11th Circuit: Putative Opt-in Plaintiffs are Parties to Litigation – Even After Conditional Certification is Denied

In many suits filed as collective actions under the Fair Labor Standards Act (FLSA), individuals hoping to join the action as opt-in plaintiffs submit consents to join the lawsuit even before the named plaintiff moves for conditional certification of the collective. Companies and courts are often unsure how to treat these “putative opt-in” participants before the court certifies any collective action: Are they subject to discovery? If the matter is settled, must they be included? If summary judgment is granted on the named plaintiff’s claims, what happens to the claims of the putative opt-ins? Are they dismissed?  With or without prejudice? 

These practical matters raise a larger issue: Are these people parties to the lawsuit before any court-approved notice process?

The Eleventh Circuit – one of the most active wage and hour jurisdictions in the country – answered that question earlier this month, in a case of first impression: Mickles et al. v. Country Club, Inc. Considering a unique set of factual circumstances, the court concluded that filing a written consent – even in a matter that is never certified as a collective action – is sufficient to bestow “party plaintiff” status to a putative opt-in plaintiff.

Background

Named Plaintiff Mickles filed a complaint on behalf of herself and “all other similarly situated employees” against her former employer, Country Club, Inc., alleging that she was improperly classified as an independent contractor and improperly denied overtime wages and statutory minimum wages, in violation of the FLSA. Three other employees filed “consents to join” the litigation, all prior to any motion for conditional certification.1

Plaintiff Mickles filed a motion for conditional certification nearly eight months after the deadline established in the case scheduling order. The district court denied the motion as untimely. Significantly, the order denying the motion for conditional certification did not address the status of the three opt-in plaintiffs who had already filed consents to join the lawsuit.
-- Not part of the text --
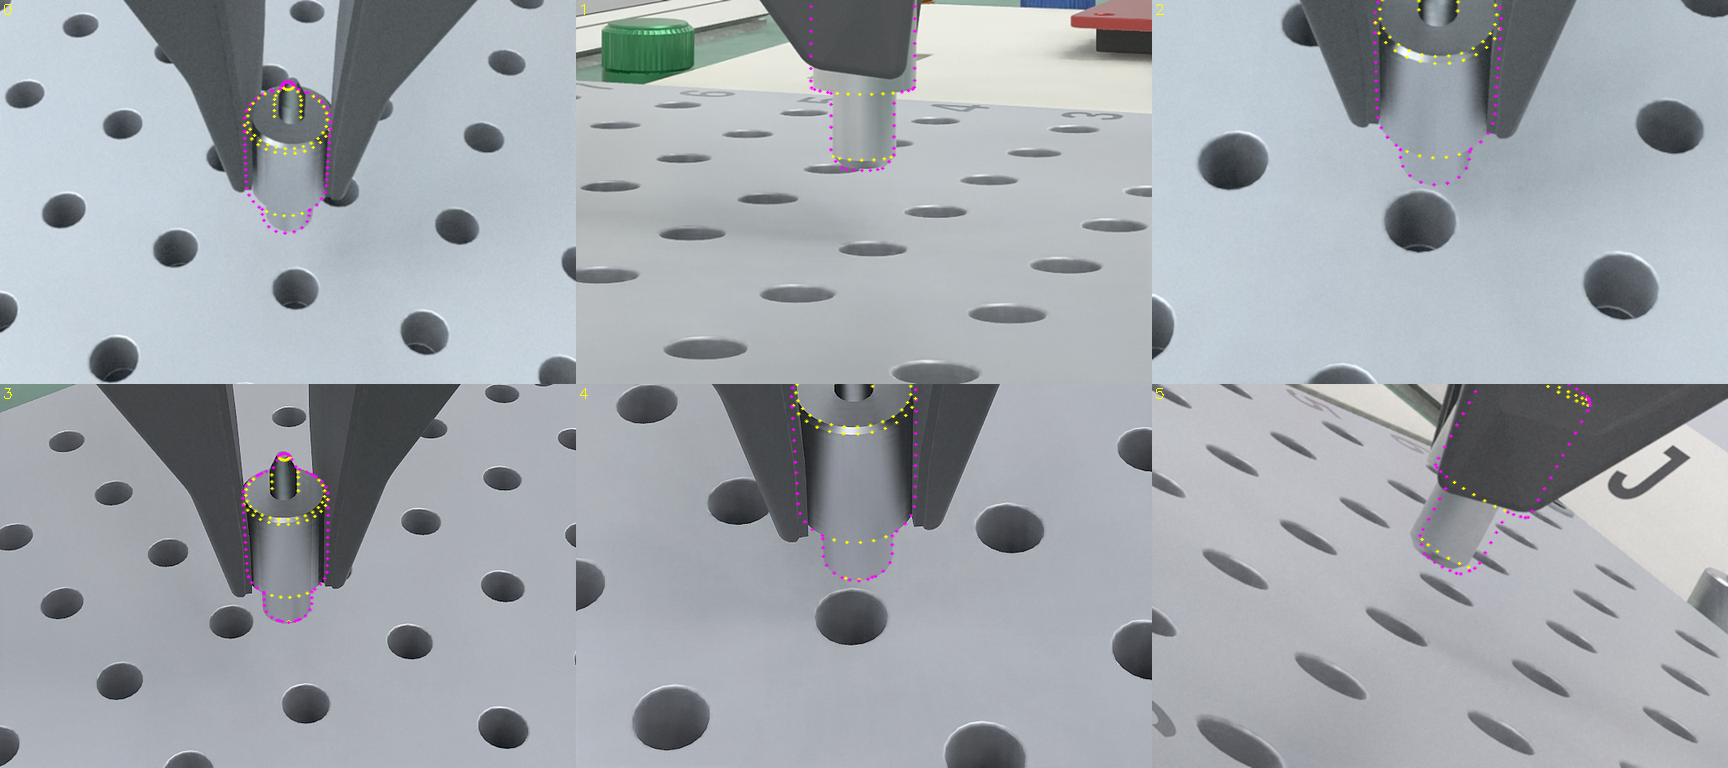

The defendant filed a motion for clarification, inquiring whether the three opt-in plaintiffs were part of the litigation, and took the position that they were effectively dismissed when the motion for conditional certification was denied. The plaintiff agreed that clarification was necessary, but took the position that the three opt-in plaintiffs were still, and had always been, parties to the litigation.

The district court agreed with defendant, and held that the three opt-in plaintiffs were never adjudicated to be “similarly situated” to Named Plaintiff Mickels and, therefore, were never properly added as party plaintiffs to a collective action. Notably, this is not an uncommon conclusion. Myriad district courts routinely dismiss putative opt-in plaintiffs without prejudice when conditional certification is denied, summary judgment is granted, or a later collective action is decertified.

Plaintiff Mickels and Defendant Country Club went on to reach a settlement of Mickels’s claims, but the three opt-in plaintiffs were not included in the settlement.  The three opt-in plaintiffs appealed the district court’s decision on the motion for conditional certification, and the later clarification that they were not parties to the lawsuit.2

On appeal, the Eleventh Circuit reversed and found that the three putative opt-in plaintiffs were, in fact, parties to the litigation upon filing their consents to join, regardless of the outcome of the conditional certification or notice process. The court identified two requirements in the FLSA to confer party status on an opt-in plaintiff: (1) the named plaintiff must file her complaint on behalf of herself and “other similarly situated” employees and (2) the opt-in plaintiff must give her “consent in writing” to become a party to the lawsuit. See 29 U.S.C. § 216(b). Because Section 216(b) does not anticipate or mandate a “conditional certification” process, the court reasoned, there is no implied requirement in the statute necessitating anything more than a collective complaint and a written consent to join to confer party status to a putative opt-in plaintiff. Of course, Section 216(b) does anticipate prior court approval for notice, which is, in most collective actions, what prompts most opt-in plaintiffs to consent to join.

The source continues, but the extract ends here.